Fig. 1 (a) Schematic and (b) micrographs of parallel injuries made by hydrodynamic flow-focusing of trypsin–EDTA within a monolayer of alveolar cells. Alveolar monolayers exposed to (c) pepsin–HCl, and (d) trypsin–EDTA, reveal clear morphological differences between the two wounding agents. Figure adapted with permission from Felder et al.³

While this two-phase microfluidic wounding assay focuses on wounds at the multicellular scale, a recent discovery by Casares et al. in Nature Materials indicates that epithelial wounding can also occur at the sub-cellular level for cells cultured on physiologically-relevant porous hydrogel matrices.⁶ Lung epithelial sheets function under challenging mechanical conditions involving repeated cyclic stretch.
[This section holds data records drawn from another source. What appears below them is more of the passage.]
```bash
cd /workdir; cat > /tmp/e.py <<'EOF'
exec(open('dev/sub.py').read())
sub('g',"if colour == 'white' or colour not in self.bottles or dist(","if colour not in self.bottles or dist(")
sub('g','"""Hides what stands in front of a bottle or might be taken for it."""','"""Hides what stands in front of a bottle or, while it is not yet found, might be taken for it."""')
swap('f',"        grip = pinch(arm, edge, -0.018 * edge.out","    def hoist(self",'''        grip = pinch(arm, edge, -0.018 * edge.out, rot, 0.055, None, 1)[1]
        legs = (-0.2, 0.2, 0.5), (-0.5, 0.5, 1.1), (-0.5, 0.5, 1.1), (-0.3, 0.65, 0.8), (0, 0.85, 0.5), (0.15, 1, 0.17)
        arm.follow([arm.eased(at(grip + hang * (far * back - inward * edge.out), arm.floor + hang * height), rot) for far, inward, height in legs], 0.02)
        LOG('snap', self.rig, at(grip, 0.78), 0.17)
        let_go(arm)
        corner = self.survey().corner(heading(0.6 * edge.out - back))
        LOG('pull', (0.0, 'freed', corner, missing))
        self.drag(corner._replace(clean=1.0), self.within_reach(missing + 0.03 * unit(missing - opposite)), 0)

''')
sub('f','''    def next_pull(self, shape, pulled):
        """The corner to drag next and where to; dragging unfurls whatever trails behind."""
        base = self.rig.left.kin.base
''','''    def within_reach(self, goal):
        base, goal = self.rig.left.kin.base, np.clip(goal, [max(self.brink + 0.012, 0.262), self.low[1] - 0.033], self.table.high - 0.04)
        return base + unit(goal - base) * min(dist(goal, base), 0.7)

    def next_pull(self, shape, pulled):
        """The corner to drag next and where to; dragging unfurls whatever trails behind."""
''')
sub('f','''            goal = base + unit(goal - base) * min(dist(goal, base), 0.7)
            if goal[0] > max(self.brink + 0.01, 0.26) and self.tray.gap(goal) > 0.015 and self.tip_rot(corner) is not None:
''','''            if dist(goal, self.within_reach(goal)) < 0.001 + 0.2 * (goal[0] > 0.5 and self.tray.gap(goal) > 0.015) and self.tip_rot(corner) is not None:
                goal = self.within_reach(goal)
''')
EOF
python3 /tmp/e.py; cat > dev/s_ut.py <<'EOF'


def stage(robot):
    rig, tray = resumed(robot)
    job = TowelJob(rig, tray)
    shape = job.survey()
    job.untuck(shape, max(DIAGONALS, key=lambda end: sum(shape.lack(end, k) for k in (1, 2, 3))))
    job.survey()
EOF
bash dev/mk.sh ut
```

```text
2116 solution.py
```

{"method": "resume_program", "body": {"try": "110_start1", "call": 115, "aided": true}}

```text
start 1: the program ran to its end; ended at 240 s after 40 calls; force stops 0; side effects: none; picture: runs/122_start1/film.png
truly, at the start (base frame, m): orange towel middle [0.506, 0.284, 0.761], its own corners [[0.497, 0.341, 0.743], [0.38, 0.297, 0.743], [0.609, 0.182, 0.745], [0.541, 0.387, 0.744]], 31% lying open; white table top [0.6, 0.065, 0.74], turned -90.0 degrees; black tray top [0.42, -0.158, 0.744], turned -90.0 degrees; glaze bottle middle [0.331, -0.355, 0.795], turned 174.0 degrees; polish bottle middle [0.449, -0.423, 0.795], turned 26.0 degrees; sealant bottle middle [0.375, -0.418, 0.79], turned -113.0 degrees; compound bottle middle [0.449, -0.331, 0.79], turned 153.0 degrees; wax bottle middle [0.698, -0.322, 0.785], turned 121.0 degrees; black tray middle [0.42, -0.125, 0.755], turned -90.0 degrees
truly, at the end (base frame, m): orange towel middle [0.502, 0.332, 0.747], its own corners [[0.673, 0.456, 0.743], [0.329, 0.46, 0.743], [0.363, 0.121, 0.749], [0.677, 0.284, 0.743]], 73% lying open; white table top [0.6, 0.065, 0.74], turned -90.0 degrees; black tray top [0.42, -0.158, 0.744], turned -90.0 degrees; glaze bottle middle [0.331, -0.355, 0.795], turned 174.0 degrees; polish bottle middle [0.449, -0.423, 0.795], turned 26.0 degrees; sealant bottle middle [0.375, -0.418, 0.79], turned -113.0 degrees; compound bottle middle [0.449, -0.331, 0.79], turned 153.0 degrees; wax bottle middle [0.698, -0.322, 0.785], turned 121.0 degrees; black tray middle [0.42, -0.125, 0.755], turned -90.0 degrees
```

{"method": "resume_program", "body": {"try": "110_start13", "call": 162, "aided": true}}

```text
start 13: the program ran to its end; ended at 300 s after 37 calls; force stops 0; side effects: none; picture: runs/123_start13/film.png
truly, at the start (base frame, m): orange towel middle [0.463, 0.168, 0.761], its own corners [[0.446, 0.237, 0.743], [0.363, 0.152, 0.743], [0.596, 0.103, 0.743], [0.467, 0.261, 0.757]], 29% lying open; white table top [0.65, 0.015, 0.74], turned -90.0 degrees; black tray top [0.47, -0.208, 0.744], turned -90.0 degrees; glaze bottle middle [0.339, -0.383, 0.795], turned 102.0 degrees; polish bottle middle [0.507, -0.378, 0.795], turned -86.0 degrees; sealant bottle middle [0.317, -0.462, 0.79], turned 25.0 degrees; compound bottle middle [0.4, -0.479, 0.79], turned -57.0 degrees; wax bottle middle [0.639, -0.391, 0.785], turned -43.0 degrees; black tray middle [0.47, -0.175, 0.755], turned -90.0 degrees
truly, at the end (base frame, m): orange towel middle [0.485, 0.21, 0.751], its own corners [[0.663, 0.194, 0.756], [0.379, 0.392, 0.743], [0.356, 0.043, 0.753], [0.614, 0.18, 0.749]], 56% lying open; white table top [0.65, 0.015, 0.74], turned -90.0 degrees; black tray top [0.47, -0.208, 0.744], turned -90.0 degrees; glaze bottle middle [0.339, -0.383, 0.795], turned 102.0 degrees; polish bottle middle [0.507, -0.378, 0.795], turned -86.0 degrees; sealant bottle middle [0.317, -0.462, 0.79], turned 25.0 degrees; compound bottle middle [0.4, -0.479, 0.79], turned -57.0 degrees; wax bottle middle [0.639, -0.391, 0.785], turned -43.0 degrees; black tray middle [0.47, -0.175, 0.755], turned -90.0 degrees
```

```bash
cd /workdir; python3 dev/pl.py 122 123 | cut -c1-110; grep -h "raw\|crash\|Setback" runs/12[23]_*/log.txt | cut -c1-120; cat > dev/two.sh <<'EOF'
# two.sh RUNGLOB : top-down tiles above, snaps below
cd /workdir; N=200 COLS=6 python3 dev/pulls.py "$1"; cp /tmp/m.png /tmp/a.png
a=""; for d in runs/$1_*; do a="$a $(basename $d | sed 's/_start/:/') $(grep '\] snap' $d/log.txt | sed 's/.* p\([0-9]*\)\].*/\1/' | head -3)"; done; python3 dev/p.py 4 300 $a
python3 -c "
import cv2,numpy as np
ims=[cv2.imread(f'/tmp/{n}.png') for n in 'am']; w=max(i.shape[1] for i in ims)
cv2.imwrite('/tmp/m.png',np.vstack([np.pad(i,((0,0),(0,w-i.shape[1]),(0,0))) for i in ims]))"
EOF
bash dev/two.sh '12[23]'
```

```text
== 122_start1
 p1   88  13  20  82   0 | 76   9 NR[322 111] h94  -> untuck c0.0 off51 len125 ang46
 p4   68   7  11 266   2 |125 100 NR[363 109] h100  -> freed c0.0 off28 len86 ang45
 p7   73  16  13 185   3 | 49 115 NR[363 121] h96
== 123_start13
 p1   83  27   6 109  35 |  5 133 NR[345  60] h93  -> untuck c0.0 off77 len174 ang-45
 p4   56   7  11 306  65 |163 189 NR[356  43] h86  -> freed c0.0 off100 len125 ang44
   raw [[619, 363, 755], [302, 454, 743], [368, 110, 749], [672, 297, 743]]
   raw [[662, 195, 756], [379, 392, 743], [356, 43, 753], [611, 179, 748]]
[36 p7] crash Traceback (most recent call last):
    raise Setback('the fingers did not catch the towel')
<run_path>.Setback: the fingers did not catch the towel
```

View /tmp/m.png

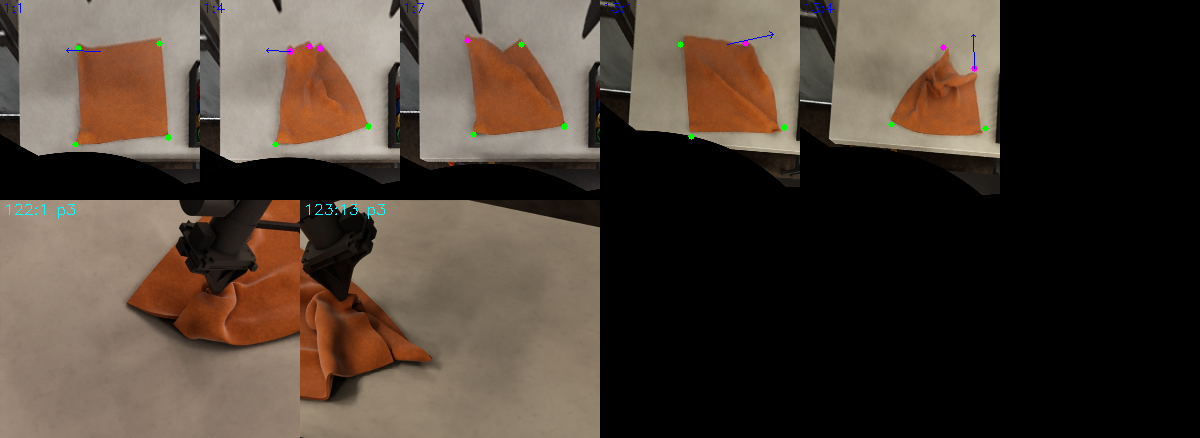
At high strains, cracks can form in the epithelium, presumably when epithelial tension reaches the stress fracture limit.⁷ In a series of well-designed experiments, Casares et al. demonstrate that these fractures are not caused by elevated elastic strains, but instead by transient hydraulic pressures within the hydrogel substrates. Epithelial islands expressing fluorescently-labelled filamentous actin were micropatterned onto hydrogels attached to stretchable elastomeric membranes (Fig. 2). This culture system was placed under homogeneous biaxial stretch, and cracks characterized by discontinuities in cortical actin formed only when substrate tension was released. Monolayer traction force microscopy confirmed that fissures formed when cellular tensions were lowest, suggesting that stretch-induced epithelial crack formation is not a result of increased tension in the epithelial sheet. Instead, epithelial cracks are associated with flux of the liquid component through the deforming porous hydrogel, and epithelial islands attached to the hydrogels form a boundary that is impermeable to rapid liquid flow. This creates a hydraulic pressure difference that is greatest immediately after releasing a strained hydrogel. Further experiments demonstrate significantly more cracks form on stiff gels than on soft ones, and that crack healing occurs more slowly on thicker gels than on thin ones, consistent with the idea that transient fluid pressures rather than structural deformation can cause epithelial damage. Considering that COPD is characterized by increased thickness and stiffness of the alveolar environment, it now seems likely that in vivo hydraulic pressures are creating an environment in which the epithelium is predisposed to cracking and to undergoing sustained and repeated injury. This new understanding of epithelial fracture mechanics provides a novel way to consider COPD disease progression and demonstrates the importance of using realistic hydrogel-based culture systems, rather than tissue culture plastic or even silicone rubbers.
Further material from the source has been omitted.